Gordon Brown became the new British Prime Minister Wednesday, bringing an end to Tony Blair’s decade in power.
Brown, who has waited 10 years for his turn as Prime Minister, met the Queen at Buckingham Palace on Wednesday afternoon, when she formally offered him the role of Prime Minister.
On taking up his new office, Brown promised a fresh start after a decade marred largely by the Iraq war and growing voter distrust.
"This will be a new government with new priorities," Brown said in a statement to reporters outside the Prime Minister's residence at 10 Downing Street, reports Reuters.
"I've heard the need for change ... and this need for change cannot be met by the old politics," he said. "And now let the work of change begin."
Blair tendered his resignation to the Queen earlier on Wednesday after receiving a standing ovation during his final Prime Minister’s Question Time.
The Evangelical Alliance, which represents more than a million evangelicals in the UK, welcomed Prime Minister Brown to office with a challenge to “stand up for justice, family and freedom of conscience during his premiership”.
An official statement made by the EA read: “The Alliance would like to congratulate Gordon Brown on his new office, and to welcome his openness about his Presbyterian background and how his church minister father’s ‘moral compass’ has affected his outlook on life.”
Dr R David Muir, the Evangelical Alliance’s Public Policy Director, added: “Gordon Brown has said the values he grew up with will guide him in his leadership – including honesty, family and respect for others.
“I hope these values will be evident through the policies he adopts."

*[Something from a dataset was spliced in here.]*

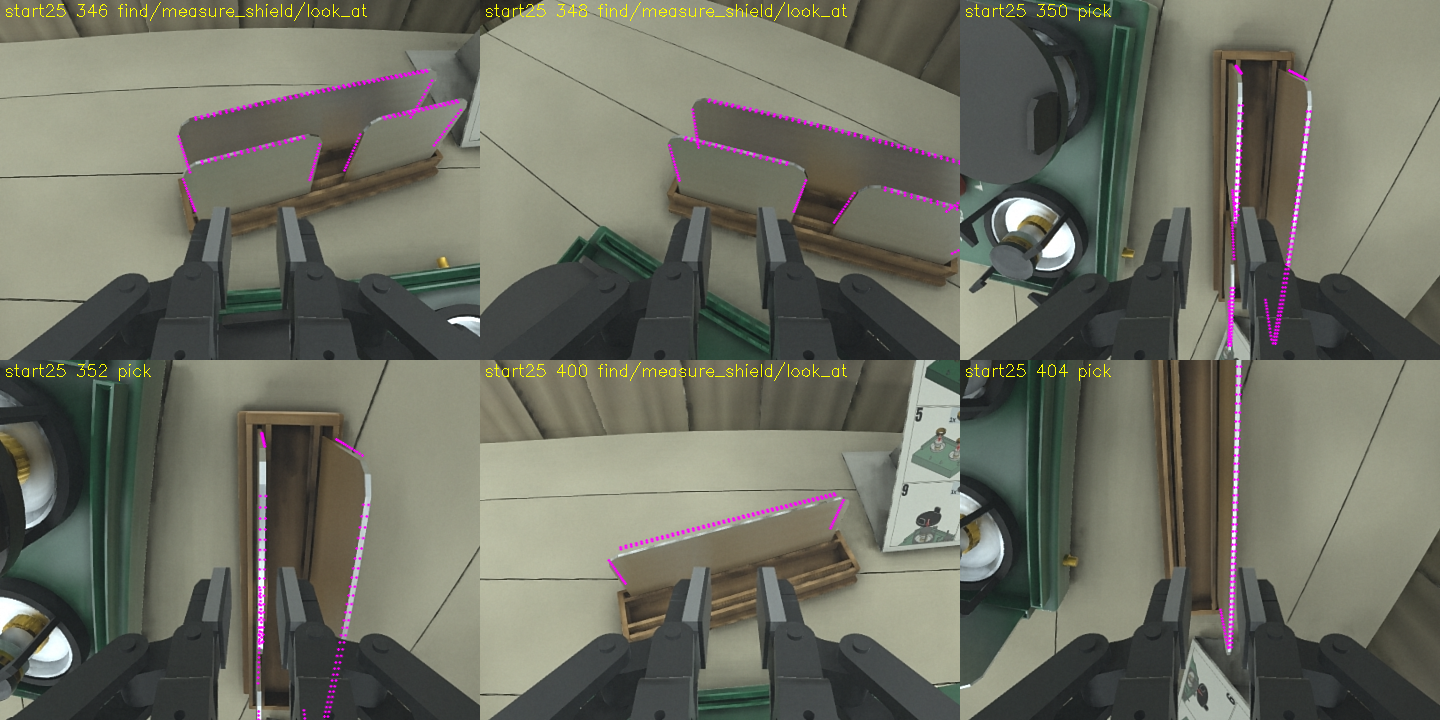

“I also hope that his leadership and advocacy of a ‘new politics’ of openness and inclusion will encourage greater participation in civil society and remove some of the cynicism about politics in our country.”
The EA, along with Christian Today, are members of anti-poverty coalition ‘Micah Challenge’, which earlier this week urged Britain’s new Prime Minister to take a powerful stand to stamp out global poverty.
Andy Clasper, Micah Challenge Executive Director, said: “Gordon Brown has a great track record for getting the British Government and the international community to honour the promises they have made to the world’s poorest people.
“Now Micah Challenge is challenging him to keep up the good work and make a positive difference to the world’s poor during his time as Prime Minister.”
The Evangelical Alliance has also praised Brown’s previous commitment to overseas development and poverty reduction in Africa, but is calling on him to use his influence to goad other world leaders to deliver the Millennium Development Goals, which are far from being met.
Dr Muir welcomed the Government’s commitment to prioritising human rights, and Mr Brown’s personal promise that his party will govern “for all the people of our country”.
But he appealed to Mr Brown that in keeping this promise, he makes sure freedom of conscience is not treated as a lesser right than others, or that religious belief is not forced to become privatised.
He added that he believes moral issues such as abortion and human-animal hybrid technology will continue to present a challenge during Mr Brown’s premiership, and asked the new leader not to marginalise the important ethical implications of expected new developments in these areas.
“We also encourage him to steer clear of knee-jerk social and criminal policies, but to champion respect, tolerance, marriage and family,” he said.
“He needs to deal with the causes of crime rather than the symptoms, identifying practical and effective early intervention strategies.
“I commend Mr Brown’s commitment to family as foundational to a cohesive society, and challenge him to effectively support the family, providing better incentives for married couples and families and a better level of education to improving the life choices and chances of all young people.”
The Evangelical Alliance has also urged its member churches to continue to pray for Mr Brown and his Government, as they make vital and difficult decisions for the future of the country.